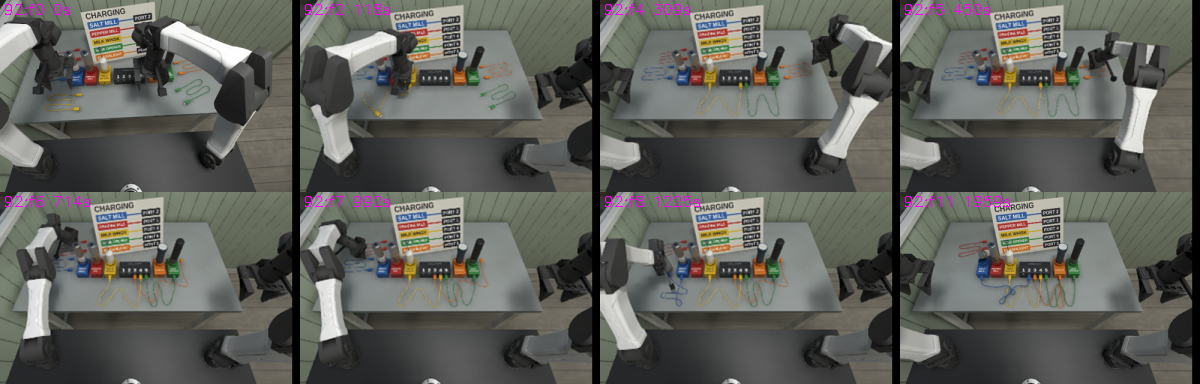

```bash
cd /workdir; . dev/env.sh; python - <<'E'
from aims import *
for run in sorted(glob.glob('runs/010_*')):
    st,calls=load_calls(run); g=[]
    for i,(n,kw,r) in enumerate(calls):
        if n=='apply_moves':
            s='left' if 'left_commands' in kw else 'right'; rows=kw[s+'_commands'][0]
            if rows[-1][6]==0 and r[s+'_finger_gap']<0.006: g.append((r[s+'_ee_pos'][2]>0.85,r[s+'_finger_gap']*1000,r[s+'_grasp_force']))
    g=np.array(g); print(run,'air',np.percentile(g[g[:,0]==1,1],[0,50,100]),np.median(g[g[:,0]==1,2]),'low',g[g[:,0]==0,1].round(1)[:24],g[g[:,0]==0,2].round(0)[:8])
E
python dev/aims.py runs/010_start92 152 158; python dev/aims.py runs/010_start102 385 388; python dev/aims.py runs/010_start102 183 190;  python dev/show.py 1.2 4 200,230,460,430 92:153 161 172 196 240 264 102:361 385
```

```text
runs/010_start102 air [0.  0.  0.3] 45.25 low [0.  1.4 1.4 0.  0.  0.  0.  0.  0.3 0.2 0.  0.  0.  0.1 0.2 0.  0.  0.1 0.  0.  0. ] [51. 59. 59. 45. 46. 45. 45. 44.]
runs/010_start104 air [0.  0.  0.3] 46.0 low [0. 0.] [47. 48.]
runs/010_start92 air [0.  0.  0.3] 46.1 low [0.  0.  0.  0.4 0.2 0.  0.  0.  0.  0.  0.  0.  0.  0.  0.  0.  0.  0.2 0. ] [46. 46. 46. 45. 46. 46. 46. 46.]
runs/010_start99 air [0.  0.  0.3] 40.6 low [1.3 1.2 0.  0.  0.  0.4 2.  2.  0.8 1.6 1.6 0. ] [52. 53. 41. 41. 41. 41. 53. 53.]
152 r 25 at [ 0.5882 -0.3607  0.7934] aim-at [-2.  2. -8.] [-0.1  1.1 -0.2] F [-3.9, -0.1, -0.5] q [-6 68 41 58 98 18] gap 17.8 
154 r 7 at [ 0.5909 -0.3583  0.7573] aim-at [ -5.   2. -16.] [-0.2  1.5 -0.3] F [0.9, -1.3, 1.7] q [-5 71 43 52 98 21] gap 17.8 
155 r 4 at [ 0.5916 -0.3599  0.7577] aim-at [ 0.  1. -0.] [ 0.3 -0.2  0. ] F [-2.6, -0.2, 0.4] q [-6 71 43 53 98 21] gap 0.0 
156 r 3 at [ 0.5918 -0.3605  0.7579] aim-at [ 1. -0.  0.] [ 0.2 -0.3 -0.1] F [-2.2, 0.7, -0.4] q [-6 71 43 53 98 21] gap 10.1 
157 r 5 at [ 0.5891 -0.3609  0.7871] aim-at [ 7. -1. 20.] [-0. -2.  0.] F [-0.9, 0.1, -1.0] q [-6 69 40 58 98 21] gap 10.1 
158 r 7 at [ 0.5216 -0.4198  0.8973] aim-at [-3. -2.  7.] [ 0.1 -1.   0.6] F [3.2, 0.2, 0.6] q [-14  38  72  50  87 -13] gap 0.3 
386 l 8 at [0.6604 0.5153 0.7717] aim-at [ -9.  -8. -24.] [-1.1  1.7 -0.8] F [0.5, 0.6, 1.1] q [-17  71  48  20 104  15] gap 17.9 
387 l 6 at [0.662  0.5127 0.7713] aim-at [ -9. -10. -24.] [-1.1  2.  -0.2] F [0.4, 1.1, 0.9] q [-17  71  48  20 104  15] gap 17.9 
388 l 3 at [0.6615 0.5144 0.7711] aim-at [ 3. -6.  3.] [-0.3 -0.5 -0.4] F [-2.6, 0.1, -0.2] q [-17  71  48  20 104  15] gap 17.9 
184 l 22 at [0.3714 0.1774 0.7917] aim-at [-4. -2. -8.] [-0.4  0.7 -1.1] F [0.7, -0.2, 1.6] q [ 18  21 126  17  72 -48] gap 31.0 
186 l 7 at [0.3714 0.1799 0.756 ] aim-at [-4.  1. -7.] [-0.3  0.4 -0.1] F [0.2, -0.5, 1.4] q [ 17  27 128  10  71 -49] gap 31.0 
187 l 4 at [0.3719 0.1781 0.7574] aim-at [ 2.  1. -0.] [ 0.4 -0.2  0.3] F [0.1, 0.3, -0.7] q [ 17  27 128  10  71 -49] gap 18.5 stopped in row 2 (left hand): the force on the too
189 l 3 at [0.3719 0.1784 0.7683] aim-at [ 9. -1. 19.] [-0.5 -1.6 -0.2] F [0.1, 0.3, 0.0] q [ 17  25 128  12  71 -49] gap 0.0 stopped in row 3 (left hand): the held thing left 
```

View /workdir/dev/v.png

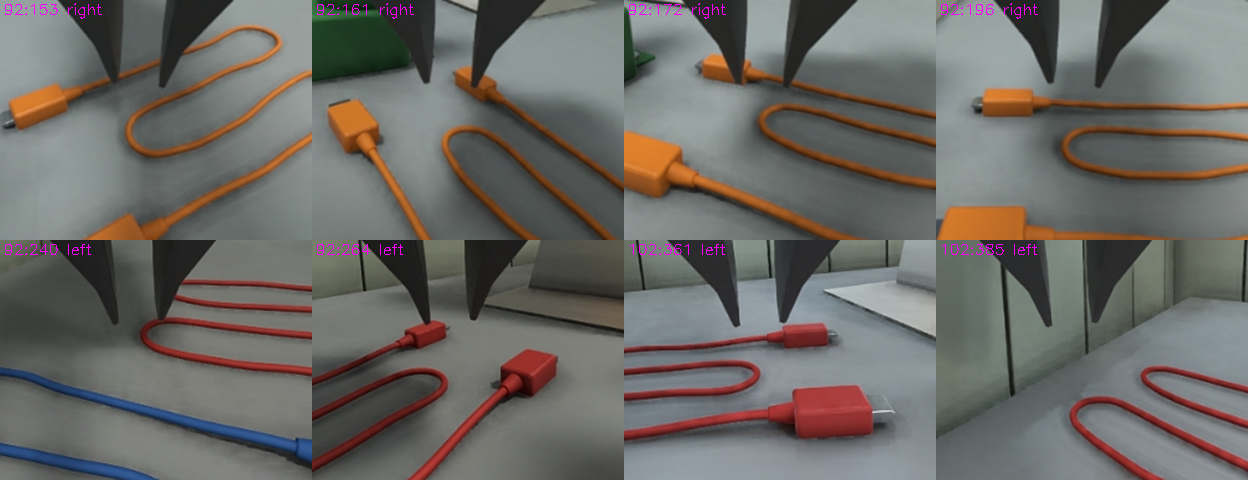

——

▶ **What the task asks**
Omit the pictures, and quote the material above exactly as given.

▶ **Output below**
```bash
cd /workdir; . dev/env.sh; python - <<'E'
from aims import *
for run in sorted(glob.glob('runs/010_*')):
    st,calls=load_calls(run); g=[]
    for i,(n,kw,r) in enumerate(calls):
        if n=='apply_moves':
            s='left' if 'left_commands' in kw else 'right'; rows=kw[s+'_commands'][0]
            if rows[-1][6]==0 and r[s+'_finger_gap']<0.006: g.append((r[s+'_ee_pos'][2]>0.85,r[s+'_finger_gap']*1000,r[s+'_grasp_force']))
    g=np.array(g); print(run,'air',np.percentile(g[g[:,0]==1,1],[0,50,100]),np.median(g[g[:,0]==1,2]),'low',g[g[:,0]==0,1].round(1)[:24],g[g[:,0]==0,2].round(0)[:8])
E
python dev/aims.py runs/010_start92 152 158; python dev/aims.py runs/010_start102 385 388; python dev/aims.py runs/010_start102 183 190;  python dev/show.py 1.2 4 200,230,460,430 92:153 161 172 196 240 264 102:361 385
```

```text
runs/010_start102 air [0.  0.  0.3] 45.25 low [0.  1.4 1.4 0.  0.  0.  0.  0.  0.3 0.2 0.  0.  0.  0.1 0.2 0.  0.  0.1 0.  0.  0. ] [51. 59. 59. 45. 46. 45. 45. 44.]
runs/010_start104 air [0.  0.  0.3] 46.0 low [0. 0.] [47. 48.]
runs/010_start92 air [0.  0.  0.3] 46.1 low [0.  0.  0.  0.4 0.2 0.  0.  0.  0.  0.  0.  0.  0.  0.  0.  0.  0.  0.2 0. ] [46. 46. 46. 45. 46. 46. 46. 46.]
runs/010_start99 air [0.  0.  0.3] 40.6 low [1.3 1.2 0.  0.  0.  0.4 2.  2.  0.8 1.6 1.6 0. ] [52. 53. 41. 41. 41. 41. 53. 53.]
152 r 25 at [ 0.5882 -0.3607  0.7934] aim-at [-2.  2. -8.] [-0.1  1.1 -0.2] F [-3.9, -0.1, -0.5] q [-6 68 41 58 98 18] gap 17.8 
154 r 7 at [ 0.5909 -0.3583  0.7573] aim-at [ -5.   2. -16.] [-0.2  1.5 -0.3] F [0.9, -1.3, 1.7] q [-5 71 43 52 98 21] gap 17.8 
155 r 4 at [ 0.5916 -0.3599  0.7577] aim-at [ 0.  1. -0.] [ 0.3 -0.2  0. ] F [-2.6, -0.2, 0.4] q [-6 71 43 53 98 21] gap 0.0 
156 r 3 at [ 0.5918 -0.3605  0.7579] aim-at [ 1. -0.  0.] [ 0.2 -0.3 -0.1] F [-2.2, 0.7, -0.4] q [-6 71 43 53 98 21] gap 10.1 
157 r 5 at [ 0.5891 -0.3609  0.7871] aim-at [ 7. -1. 20.] [-0. -2.  0.] F [-0.9, 0.1, -1.0] q [-6 69 40 58 98 21] gap 10.1 
158 r 7 at [ 0.5216 -0.4198  0.8973] aim-at [-3. -2.  7.] [ 0.1 -1.   0.6] F [3.2, 0.2, 0.6] q [-14  38  72  50  87 -13] gap 0.3 
386 l 8 at [0.6604 0.5153 0.7717] aim-at [ -9.  -8. -24.] [-1.1  1.7 -0.8] F [0.5, 0.6, 1.1] q [-17  71  48  20 104  15] gap 17.9 
387 l 6 at [0.662  0.5127 0.7713] aim-at [ -9. -10. -24.] [-1.1  2.  -0.2] F [0.4, 1.1, 0.9] q [-17  71  48  20 104  15] gap 17.9 
388 l 3 at [0.6615 0.5144 0.7711] aim-at [ 3. -6.  3.] [-0.3 -0.5 -0.4] F [-2.6, 0.1, -0.2] q [-17  71  48  20 104  15] gap 17.9 
184 l 22 at [0.3714 0.1774 0.7917] aim-at [-4. -2. -8.] [-0.4  0.7 -1.1] F [0.7, -0.2, 1.6] q [ 18  21 126  17  72 -48] gap 31.0 
186 l 7 at [0.3714 0.1799 0.756 ] aim-at [-4.  1. -7.] [-0.3  0.4 -0.1] F [0.2, -0.5, 1.4] q [ 17  27 128  10  71 -49] gap 31.0 
187 l 4 at [0.3719 0.1781 0.7574] aim-at [ 2.  1. -0.] [ 0.4 -0.2  0.3] F [0.1, 0.3, -0.7] q [ 17  27 128  10  71 -49] gap 18.5 stopped in row 2 (left hand): the force on the too
189 l 3 at [0.3719 0.1784 0.7683] aim-at [ 9. -1. 19.] [-0.5 -1.6 -0.2] F [0.1, 0.3, 0.0] q [ 17  25 128  12  71 -49] gap 0.0 stopped in row 3 (left hand): the held thing left 
```

View /workdir/dev/v.png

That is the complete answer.